La béquille chimique
L’aube pointe, l’extrémité des brins d’herbe recouvrant le gazon délaissé est figée par les cristaux blancs formés par la rosée, immobilisée par un froid traversant ses membres déjà fatigués. Une lassitude immense envahit l’entier de ses prévisions pour la journée ; répétition quotidienne d’un schéma absurde, machinale érosion des semelles éprouvées sur cette asphalte parfaite et régulièrement aplanie par de grands rouleaux coûteux. La sangle en tissu de sa besace fend son être, déchire son épaule douloureuse.Sa pensée évite habilement les mouvements pendulaires de la langue monstrueuse qui se balance hors d’une bouche difforme et démesurée, les yeux de sa femme surplombant les déplacements de ce corps trop lent, tentant d’éviter le couperet humide, qui diviserait instantanément sa chaire en deux. La fuite est vaine, aucune issue, aucune route ne se dessinent sur ce paysage de terre rouge-orange, contrastant avec un ciel béton, constitué de volutes denses noires et grises, activité tumultueuse intense happant l’espace entre l’homme désespéré et son destin obtus. Une seule pensée surnage l’état de stress et d’anxiété intense ressentis, celle d’une anesthésie complète, d’une ivresse dissipant toute réalité de cette existence factice, aberrante. Oublier que l’on sait, que l’on est conscient qu’aucune raison, aucune décision, aucun rôle préalablement défini ne justifie notre présence en ce monde, la présence de cet être respirant, déféquant, se reproduisant.
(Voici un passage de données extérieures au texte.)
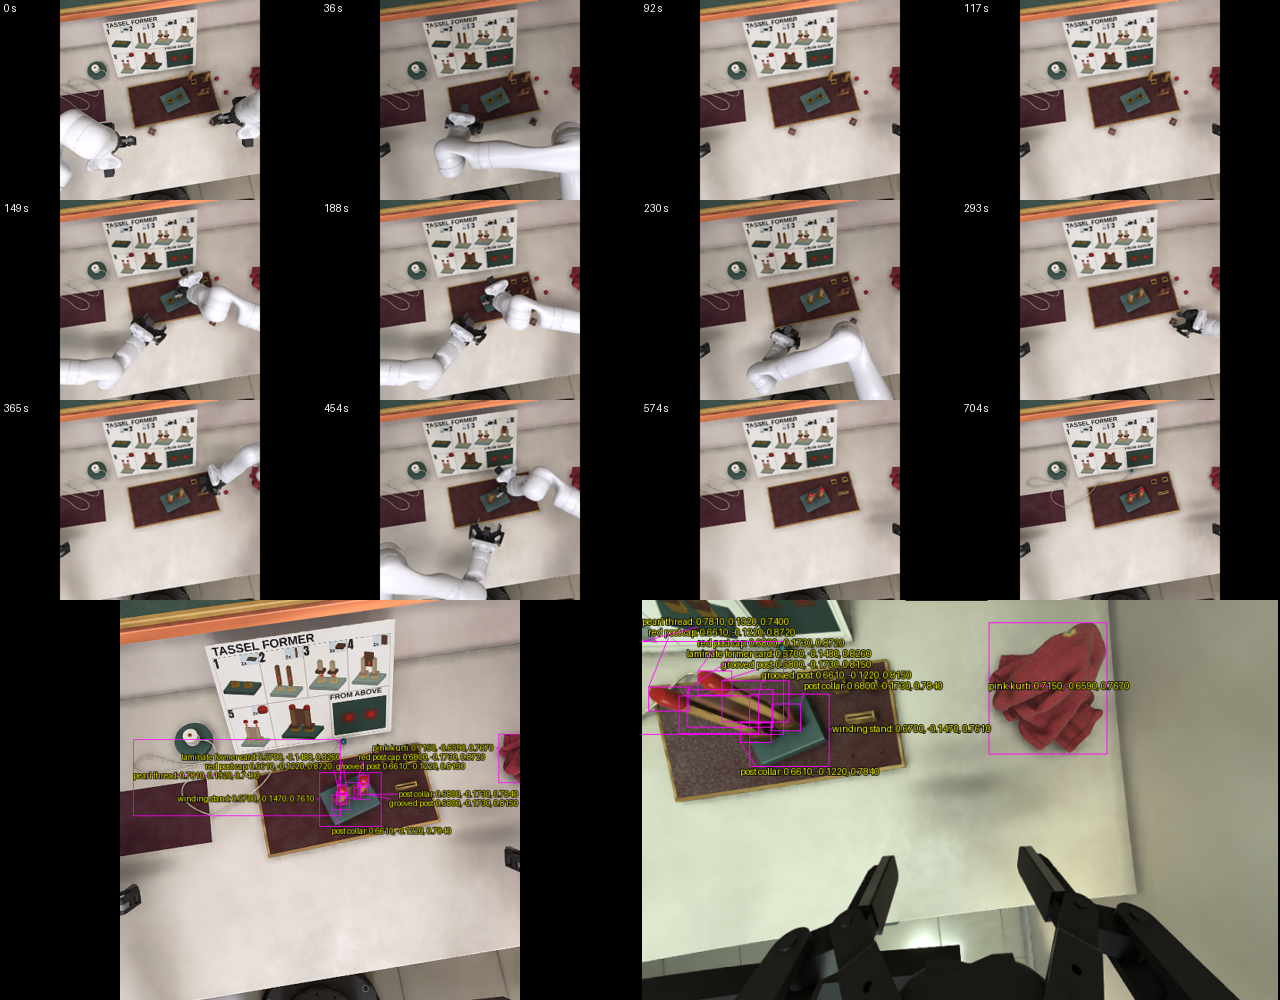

Cette entité est interchangeable, ce reflet observé par l’homme fatigué et mal rasé, sur la surface de sa pupille, semble unique, mais n’est nécessaire en aucune mesure à cet astre qui tourne irrémédiablement, à cette masse informe de congénères avec qui il survit.
La sensation de sécheresse buccale et le vide sensible enserrant son cerveau perdurent au matin et pourtant la mise en abime vespérale apparaît déjà comme une nécessité, une distance indispensable à la survie psychique de nos regards clairvoyants.
Après les désaccords répétitifs prévisibles, lorsque un nombre trop important de concurrents à l’individualité et l’égocentrisme interagissent ensembles, lorsque le sentiment d’aliénation est exacerbé par la fatigue physique, le remède artificiel émousse notre perception, endort toute afférence sensorielle, nous isole dans une bulle chaleureuse, une matrice protectrice et isolante, permettant de survivre jusqu’à la prochaine naissance, l’expulsion froide au monde, se répétant immanquablement chaque matin.
Ralentir la dérive inexorable vers un écran opaque, immatériel et en même temps indestructible, infranchissable, qui nous sépare du néant, espace antithétique en discontinuité avec cet univers vibrant, tangible et hautement instable qui nous héberge pour une période d’une durée aléatoire.
Soudain, la cascade de molécules psychoactives multicolores arrosant quotidiennement nos neurones, destinées à nous faire survire aux angoisses générées par la prise de conscience d’une condition humaine absurde, saturent leurs récepteurs et étouffent les attaques constantes de l’agitation interne et alentours. Les inflexions sonores du soleil déchirant ce ciel plombé et immobile, le souffle blanc du vent, les fluctuations thymiques et réflexions des individus nous entourant, le décryptage de milliers d’interactions entre les choses, entre les chose et les hommes et entre les hommes et les hommes, sont désormais accessibles. L’indifférence chimique aiguise parfois la perception émotionnelle.